We did both Octo and Buddy Breathing, I was just clarifying that we did buddy breathing, not just using the octo to share air.

ETA: I only asked/answered because people didn't seem to think that we were really taught buddy breathing in our course, as well as sharing air via octo.
 
cancun mark:
If standards were slipping so badly, fatality rates in recreational scuba would be rising not falling, as they have steadily for the last 20 years or so.

We don't know what the fatality "rates are" because we don't know how many active divers there are or how many dives are being done.

Accident and fatality counts have not droped at all in the time that I've been watching the DAN reports (about 10 years).

To help explain that I'd point out that there haven't been any substantial additions to reaining...only deletions, therefor, even if there were any safety improvements you'd be hard pressed to corellate it to any kind of training improvements. There just haven't been any.

Since so much training has become so minimal and short and fatalities haven not shot through the roof, if anything, it probably indicates that the training isn't needed at all inorder to acheive the safety record we have. there are certainly those of us who dived for a long time with no formal training and we didn't die either.

IMO, it's about time the industry stop trying to take credit for the accidents that don't happen and start taking responsibility for those that do!
 
NetDoc,

Regarding the deep air and narcosis thing, PADI teaches on air/nitrox to 165ft with no option to use helium sooner. They don't seem to agree with you on the inherent dangers of breathing air below 100 ft.

Regarding your assertion that there has been an increase in emphases on buoyancy control, PADI has reduced their buoyancy control requirements over the last few years. Specifically the hovering requirement in confined water was reduced from one minute to 30 seconds and the requirement in OW was reduced from one minute to NO time requirement at all.

In fact, I can't think of a standards change in the last 10 years that has increased the emphases on anything other than getting in the water sooner with less preparation. All the emphases seems to be on saving time.
 
Sorry...double post.
 
I am working on one cup of coffee so bear with me. Times have changed since the dark ages, in my opinion for the better, both the equiptment and the cert card ladder.
My original cert was simply scuba diver. As for standards that stick out: no one passed without ditch and don, no one passed the written test without drowning the rat and planning a deco dive on paper.
I am going to get flamed here, but I have a good nomex suit!lol
I advocate the complete self suffency of all the people I teach. There is no buddy reliance either expressed or implied, and there is complete gear redundancy based on depth and tasks at depth. That being said how they dive or behave after I am done with them is completely up to them and they have my blessing. I produce skill profecient thinking divers, and where there they go is up to them.
To respond to and earlier querry, yes when I finished my initial cert I was comfortable in the water, and skill proficiant whithout being buddy dependant, in the area I planned on diving.
That brings up another sticking point.
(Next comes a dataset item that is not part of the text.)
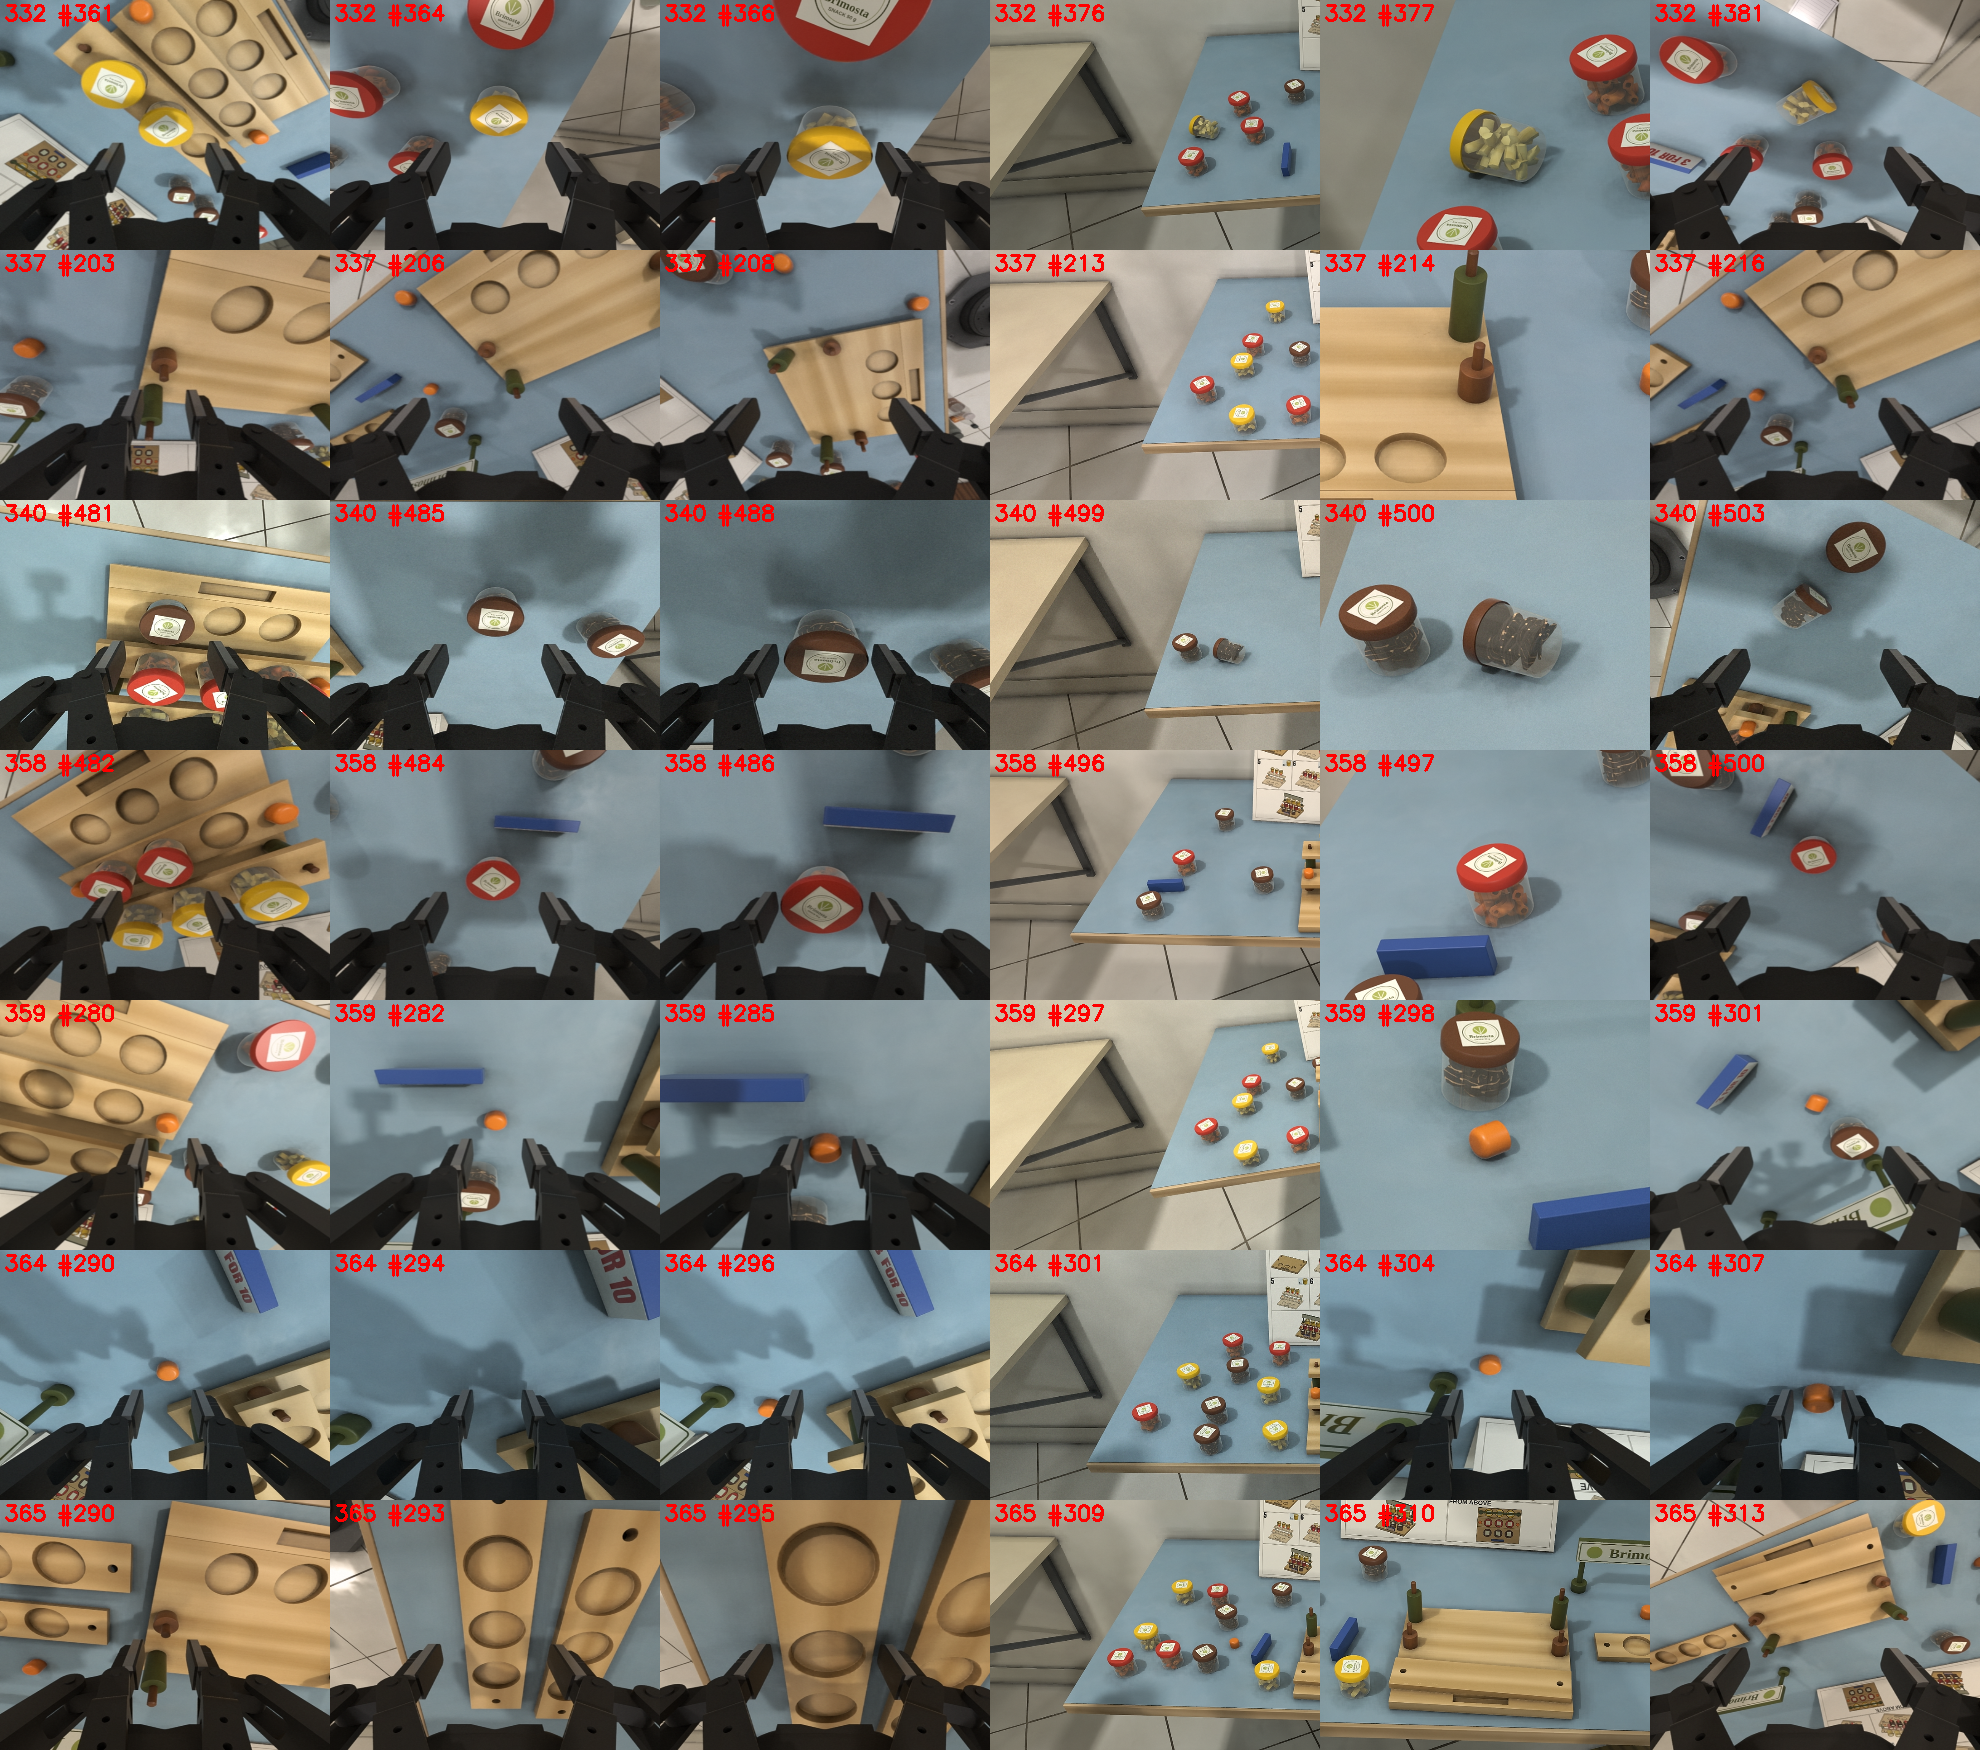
I trained and certified where Iplanned on diving. 2 days in the keys trains you for the keys. 2 days in the keys and you dive mid-atlantic makes you a train wreck.
Eric
 
Posted in another thread in 05/2007:

No matter what the field or course of study, people will always think that it was SO much more difficult back in the days when THEY did it.

I see it all of the time among my peers. In certain cricitical care areas, we are required to have a certification called ACLS. (advanced cardiac life support)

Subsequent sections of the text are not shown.